Director(s): Rob VanAlkemade
Cast: Bill Talen, Savitri D, James Solomon Benne
Release: November 16, 2007 (Limited)
Synopsis: From producer Morgan Spurlock (Super Size Me) and director Rob VanAlkemade, “What Would Jesus Buy?” examines the commercialization of Christmas in America while following Reverend Billy and the Church of Stop Shopping Gospel Choir on a cross-country mission to save Christmas from the Shopocalypse (the end of humankind from consumerism, over-consumption and the fires of eternal debt.) The film also delves into issues such as the role sweatshops play in America’s mass consumerism and Big-Box Culture. From the humble beginnings of preaching at his portable pulpit on New York City subways, to having a congregation of thousands – Bill Talen (aka Rev. Billy) has become the leader of not just a church, but a national movement. Rev. Billy’s epic journey takes us to chilling exorcisms at Wal-Mart headquarters, to retail interventions at the Mall of America, and all the way to the Promised Land on Christmas Day. The Stop Shopping mission reminds us that even though we may be “hypnotized and consumerized,” we still have a chance to save ourselves this Christmas.

View Trailer:
* Large (QuickTime)

Prognosis: Positive. Here’s the deal: we all know the message that Christmas has been commercialized beyond any veil of propriety. It’s immutably tacit every Sunday when you get the circulars in the paper, it’s on every channel on the televison when programs go to commercial and it permeates the environment with billboards, radio spots and everything else that can tell you that Christmas is only X days away.

We all know this and yet we consume. It seems to be more an issue of us trying to ignore what’s really at the core than it is our apparent consumerism.

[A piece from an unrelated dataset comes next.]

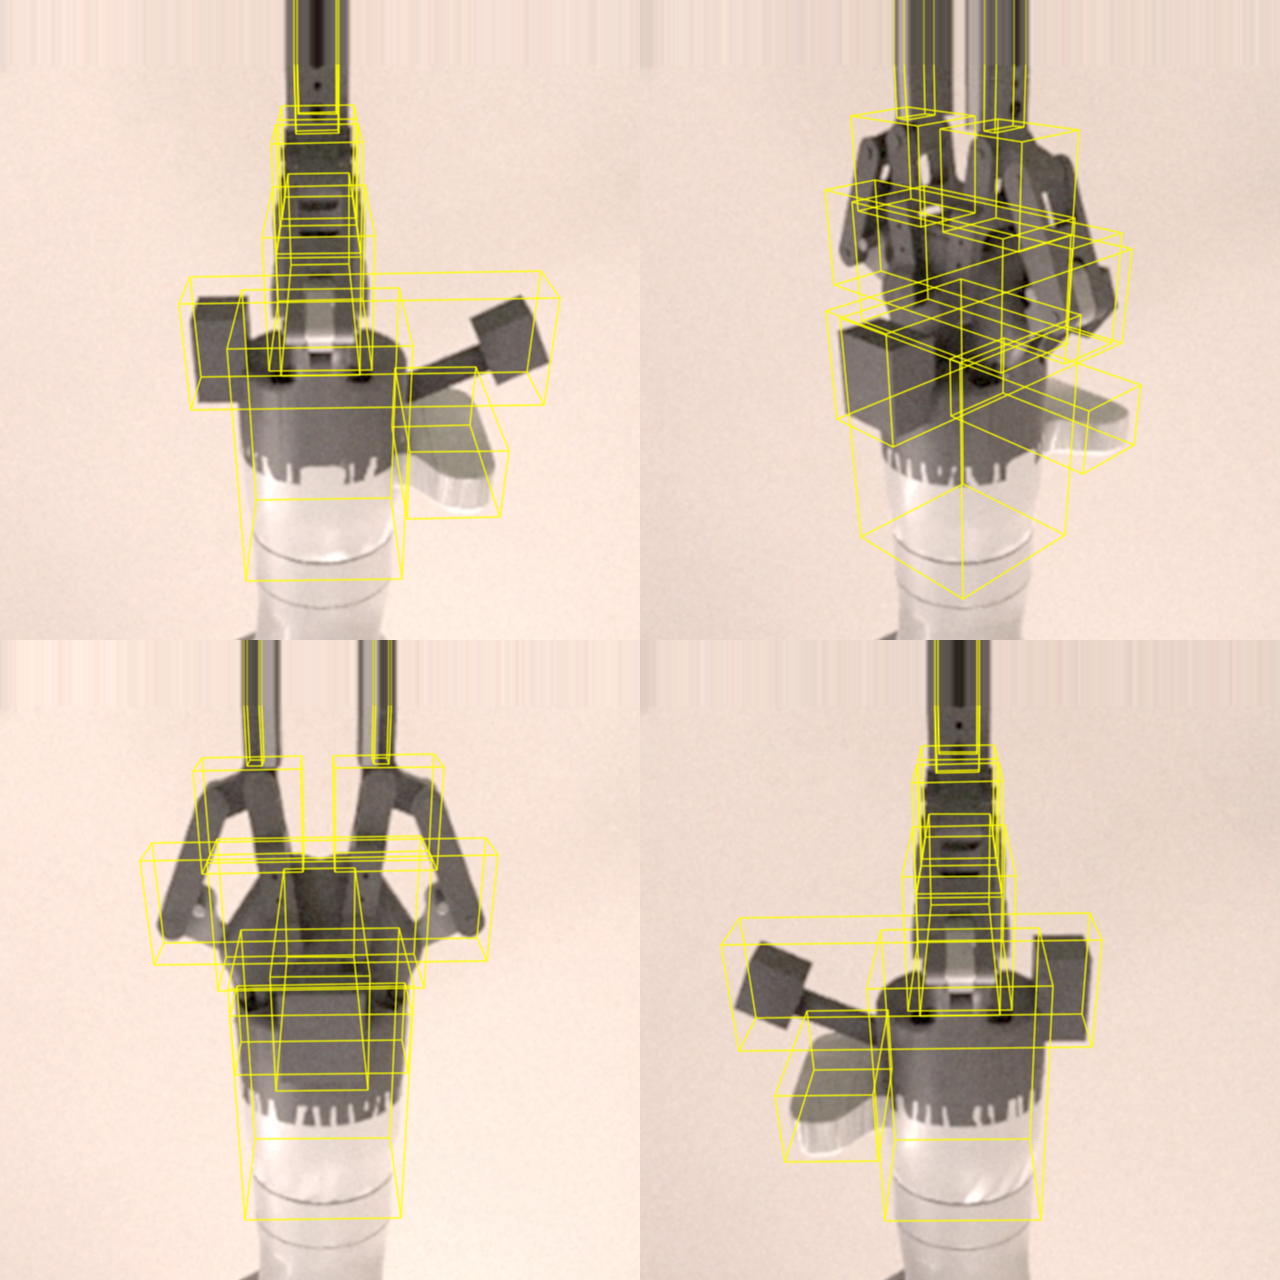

Thanks be to the Lord, then, for Morgan Spurlock showing us what this holiday really, financially, represents. I really think it’s appropriate that we start this trailer with a man at a gas pump asking some deity for forgiveness for something. It’s bizarre but entirely appropriate as we launch into what the hell is going on.

It’s the montage we’ve all seen when any film fades into the holidays: visages of Santa, copious amount of lights and flickering tinsel, the ramping up of electronic cash registers and the passing of dollar bills.

“Last year Americans spent $455 billion during the holidays”

I don’t know why Spurlock has chosen the Disney font for the above quote but it’s oddly comforting when you see the actual factoid roll across the screen; it’s at once sickening and enjoyable.

We get smacked with some other sobering data regarding consumer spending, get some dude talking about the Christmas spirit and how he gets into the holidays by making sure he has some sweet ass rims on his hooptie. Things feel strange when we get interview footage of people talking about what this time of year does to the frail or meek when it comes to trying have the latest and greatest under the tree for young kids. (I swear, do those of the Jewish faith have these kinds of gluttony issues in the month of December? Would a first step in stopping this problem be that we all convert to Judaism and, therefore, be limited to only 7 presents each?)

No, that’s no solution but there is Reverend Billy.

I understand that Billy is part sociological extension of all our greed and avarice, and part carnival sideshow, but there is something about his presence that I just can’t explain. He’s at once obvious but oddly engaging as the personification of what we all know to be true: We spend too much on needless shit.

I like Billy’s point during one event, on Main Street inside Disney, that all that Americana is coming to you from China is one that resonates even louder with all the issues we’re having with our human-rights bending, manufacturing monolith at the expense of worker abuse, free speech oppressing neighbors to the east.

While I can’t square my own purchasing habits come this time of the year I do know that we’ve got to throttle spending if we’re ever going to claim to be better than the marketers who know they’ve got us beat.